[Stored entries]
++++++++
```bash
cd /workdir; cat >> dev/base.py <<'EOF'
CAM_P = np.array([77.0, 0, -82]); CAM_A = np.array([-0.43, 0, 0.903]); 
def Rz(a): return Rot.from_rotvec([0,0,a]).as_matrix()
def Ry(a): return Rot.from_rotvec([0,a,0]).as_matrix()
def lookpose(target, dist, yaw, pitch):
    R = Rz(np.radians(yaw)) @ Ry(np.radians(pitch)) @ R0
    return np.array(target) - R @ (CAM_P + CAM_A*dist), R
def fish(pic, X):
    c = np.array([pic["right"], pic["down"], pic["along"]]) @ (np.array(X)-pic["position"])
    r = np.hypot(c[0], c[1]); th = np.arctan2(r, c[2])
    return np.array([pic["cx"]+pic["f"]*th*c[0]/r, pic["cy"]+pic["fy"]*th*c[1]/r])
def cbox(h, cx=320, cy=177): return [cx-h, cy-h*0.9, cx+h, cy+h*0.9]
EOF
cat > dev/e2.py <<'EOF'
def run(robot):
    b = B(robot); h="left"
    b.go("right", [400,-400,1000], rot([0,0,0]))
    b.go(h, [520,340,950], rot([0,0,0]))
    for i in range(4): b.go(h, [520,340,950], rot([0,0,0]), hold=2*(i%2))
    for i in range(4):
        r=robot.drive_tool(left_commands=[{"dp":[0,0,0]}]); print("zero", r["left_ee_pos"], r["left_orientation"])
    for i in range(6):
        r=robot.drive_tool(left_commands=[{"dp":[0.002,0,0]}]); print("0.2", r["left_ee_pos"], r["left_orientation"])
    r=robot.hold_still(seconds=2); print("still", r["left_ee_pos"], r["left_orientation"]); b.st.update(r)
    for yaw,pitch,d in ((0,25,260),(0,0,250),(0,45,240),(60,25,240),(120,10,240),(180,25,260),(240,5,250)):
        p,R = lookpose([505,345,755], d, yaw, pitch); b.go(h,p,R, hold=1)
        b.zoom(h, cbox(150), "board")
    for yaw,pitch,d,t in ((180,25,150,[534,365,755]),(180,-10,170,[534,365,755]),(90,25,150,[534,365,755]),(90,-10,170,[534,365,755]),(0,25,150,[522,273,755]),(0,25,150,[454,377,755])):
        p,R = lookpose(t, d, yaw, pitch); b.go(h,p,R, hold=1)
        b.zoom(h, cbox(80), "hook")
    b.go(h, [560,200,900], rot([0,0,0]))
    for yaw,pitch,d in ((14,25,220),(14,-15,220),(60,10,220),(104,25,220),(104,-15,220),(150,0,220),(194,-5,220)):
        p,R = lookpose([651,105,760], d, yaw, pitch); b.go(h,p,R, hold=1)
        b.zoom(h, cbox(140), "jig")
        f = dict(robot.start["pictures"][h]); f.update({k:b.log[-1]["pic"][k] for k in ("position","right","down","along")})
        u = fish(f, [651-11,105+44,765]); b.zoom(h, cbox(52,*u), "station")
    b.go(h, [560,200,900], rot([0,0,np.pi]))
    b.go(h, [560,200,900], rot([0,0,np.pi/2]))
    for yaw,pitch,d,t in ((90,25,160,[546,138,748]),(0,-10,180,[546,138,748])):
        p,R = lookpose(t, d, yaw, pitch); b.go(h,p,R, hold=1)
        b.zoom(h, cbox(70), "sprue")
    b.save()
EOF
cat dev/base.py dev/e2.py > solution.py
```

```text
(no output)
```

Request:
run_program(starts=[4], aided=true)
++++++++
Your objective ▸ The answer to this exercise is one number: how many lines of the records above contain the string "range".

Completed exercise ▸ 3